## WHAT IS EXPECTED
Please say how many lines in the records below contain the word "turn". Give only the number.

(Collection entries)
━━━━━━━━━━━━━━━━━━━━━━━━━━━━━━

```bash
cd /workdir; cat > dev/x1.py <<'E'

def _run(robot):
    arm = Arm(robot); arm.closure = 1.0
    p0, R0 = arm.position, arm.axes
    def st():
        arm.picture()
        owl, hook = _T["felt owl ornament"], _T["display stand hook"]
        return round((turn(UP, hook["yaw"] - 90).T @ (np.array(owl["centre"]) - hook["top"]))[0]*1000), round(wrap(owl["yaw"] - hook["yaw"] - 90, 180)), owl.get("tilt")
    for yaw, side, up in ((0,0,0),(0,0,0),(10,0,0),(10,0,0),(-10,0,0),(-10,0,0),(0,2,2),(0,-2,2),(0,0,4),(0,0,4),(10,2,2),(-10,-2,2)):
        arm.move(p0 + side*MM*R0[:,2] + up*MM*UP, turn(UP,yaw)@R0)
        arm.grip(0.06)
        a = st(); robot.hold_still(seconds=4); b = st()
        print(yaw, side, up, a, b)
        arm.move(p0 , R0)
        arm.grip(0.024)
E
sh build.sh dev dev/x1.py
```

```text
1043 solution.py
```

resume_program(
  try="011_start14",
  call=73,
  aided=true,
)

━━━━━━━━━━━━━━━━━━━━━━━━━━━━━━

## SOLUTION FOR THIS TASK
2